6. Chapter 5. Robot Audition

   Lin Zirui, Haris Gulzar, Kazuhiro Nakadai, Hideharu Amano

   Abstract

   This chapter presents an integrated approach to accelerating robot audition technologies—Automatic Speech Recognition (ASR), Sound Source Localization (SSL), and Sound Source Separation (SSS)—on edge computing platforms using GPUs and FPGAs. For ASR, we introduce CASENet, a lightweight CNN architecture optimized for speech command classification, achieving state-of-the-art accuracy with reduced model size and computational cost. We also implement a CNN accelerator on an SoC-based edge server to further improve inference latency. For SSL and SSS, we target HARK, a widely used robot audition framework, and explore its efficient realization using parallel computing strategies on both GPU and FPGA platforms. The GPU-based implementation delivers real-time processing capability with large-scale microphone arrays, while the FPGA-based solution offers energy-efficient inference suitable for edge environments. Experimental results demonstrate significant reductions in latency and power consumption while maintaining high calculation accuracy, paving the way for robust and practical robot audition systems in diverse application scenarios.

7. Chapter 6. New Devices

   Morihiro Kuga, Masahiro Iida, Hideharu Amano

   Abstract

   This chapter introduces new devices named “SLMLET” based on a shell-rolled chip for Multi-access Edge Computing (MEC). The Shell–Role architecture has a CPU, memory, and general I/O in the Shell section, and a standard interface between the Shell section and the Role section. The Role section can accommodate a variety of applications by including user-defined purpose-specific circuits. The SLMLET has an area-efficient embedded FPGA (eFPGA) in the Role section, making it user-programmable. The eFPGA uses an original logic block architecture named Scalable Logic Cell (SLM), which can be implemented with a small number of configuration memories and a small area.

   Firstly, we introduce the concept of the SLMLET architecture and the SLM-based eFPGA-IP architecture. Then, we report on three types of prototype chips that were designed and developed in our project.

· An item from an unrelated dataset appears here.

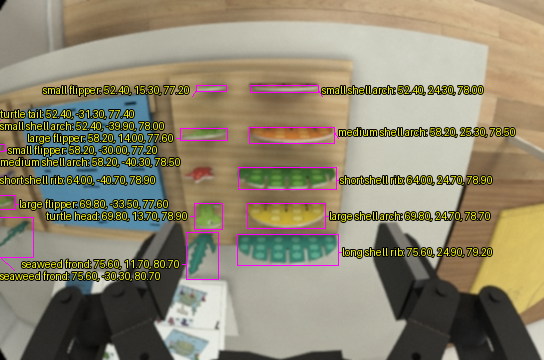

   • The first prototype was a test chip for the eFPGA-IP based on the SLM architecture, named eFPGA-IP (TEG1), explained in detail. We describe its architecture, and the issues obtained from the consideration of the evaluation results are summarized.
   • Based on the issues, eFPGA-IP (TEG2) was designed, and the second prototype was implemented as the first SLMLET-1 chip embedding eFPGA-IP (TEG2). We summarize its architecture design and discuss the issues and solutions obtained from the consideration of the evaluation results of SLMLET-1.
   • Moreover, the third prototype was implemented as the second SLMLET-2 chip embedding eFPGA-IP (TEG3). We summarize its architecture design based on the solutions from the consideration of the evaluation results of SLMLET-2.